CHeCS uses an electronic health record–based data collection system, which permits us to stratify our sample by a number of patient characteristics to identify trends distinguishing groups, but by definition our cohort is limited to persons with at least some contact with the CHeCS health systems, so we cannot address trends among individuals who do not access healthcare services. We also note that our study focused on trends in CHB prevalence and newly reported cases rather than risk factors associated with hepatitis B screening and prevalence. Of course, screening rates will affect disease detection and therefore prevalence. Our group has previously analyzed a sample of >850 000 persons without previous hepatitis B; of them, 18.8% were tested for HBV infection, of whom 1.4% tested positive [21]. We are unable to perform an updated analysis to study risk factors related to screening and treatment patterns owing to limited system-wide data collection.

Given the importance of understanding the role of antiviral treatment in patients with CHB, we are undertaking a number of analyses related to treatment and long-term outcomes.
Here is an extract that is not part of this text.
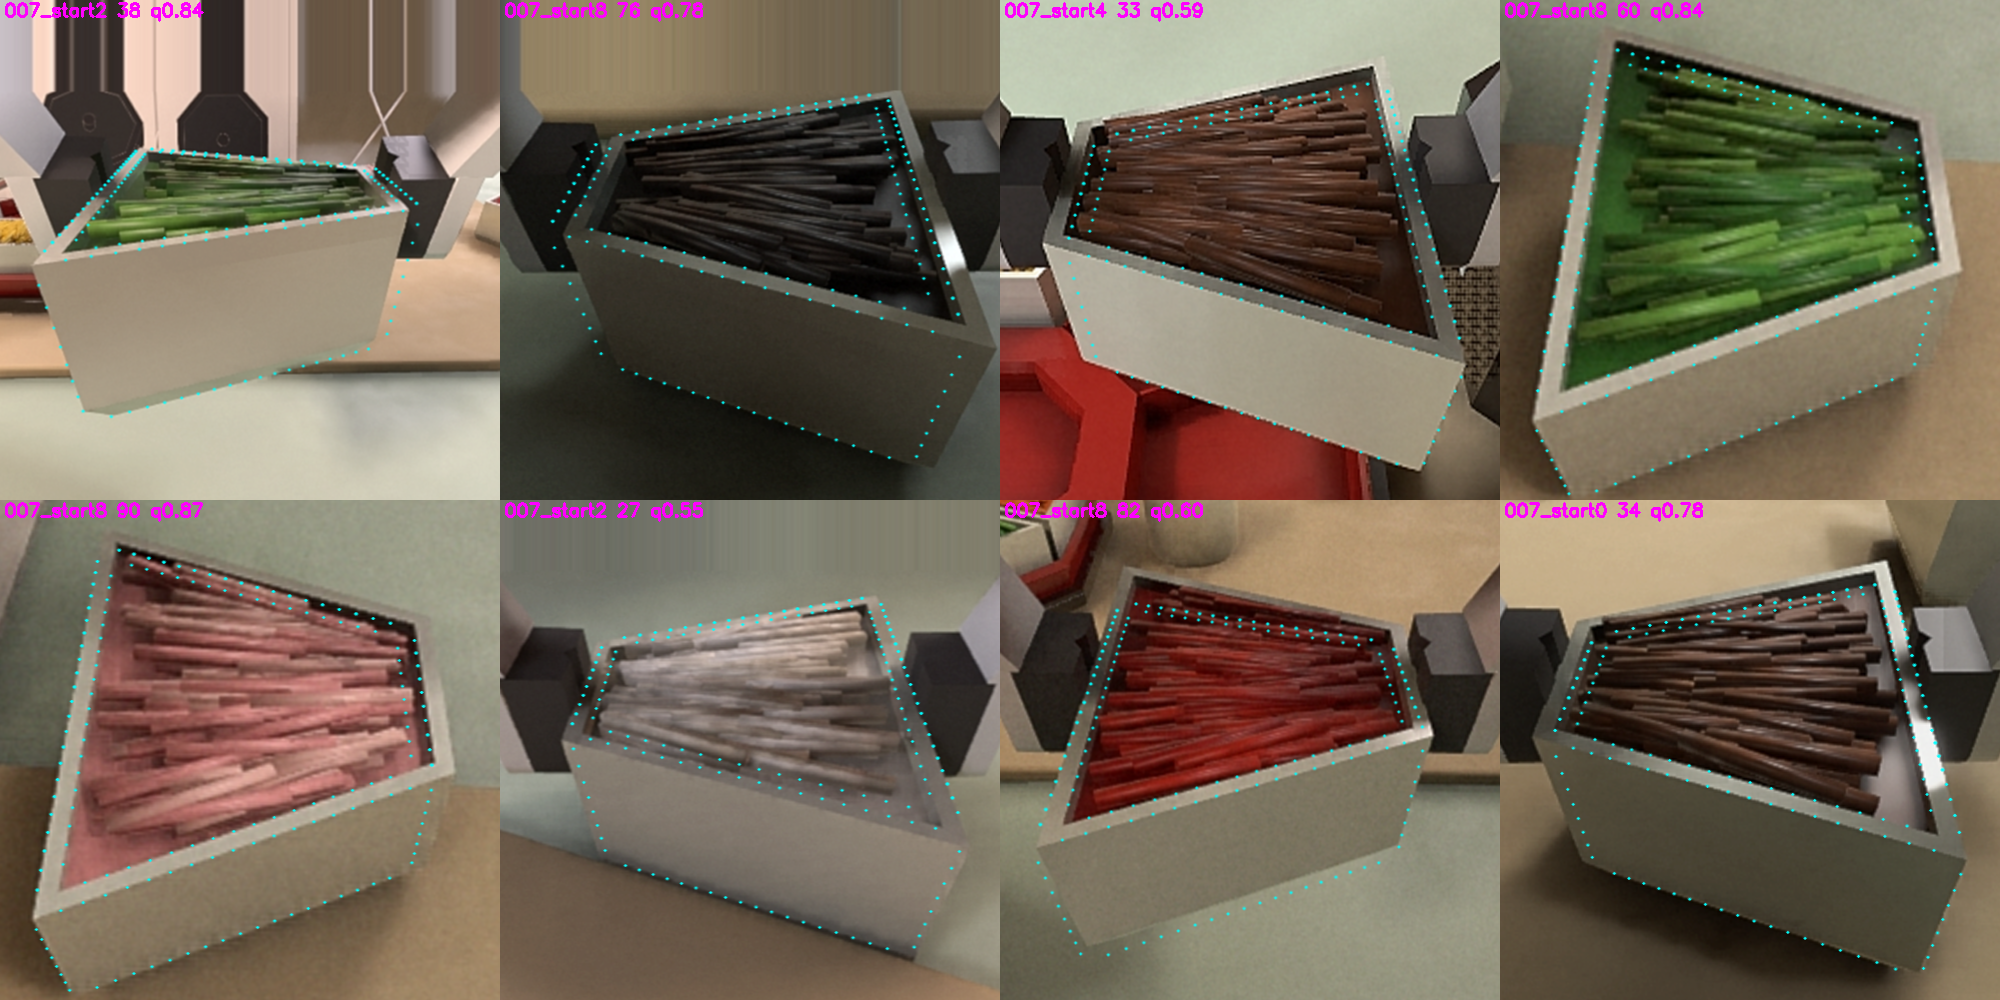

Because these analyses are complicated by within-patient variation in CHB treatment indication and uptake across time, recent changes in treatment guidelines, as well as by disparities in access to liver transplantation, such studies are outside the scope of the current article.

Across most of the study period, we observed that prevalence increased most rapidly among patients aged 61–70 years. In 2006, CHB prevalence was lower in these patients than among those aged 51–60 years; over time, prevalence increased in the former but remained flat in the latter group. The results is that by 2015, prevalence among the 2 age groups was similar. However, over the entire study period, the rate of newly reported CHB cases was constant in all age groups. This suggests that by 2015, all patients (but particularly those aged 61–70 years) were living longer than in 2006. The lack of a concomitant rise in newly reported cases of CHB in our health system cohort gives reason for optimism about the long-term success of hepatitis B prevention and treatment efforts in the United States.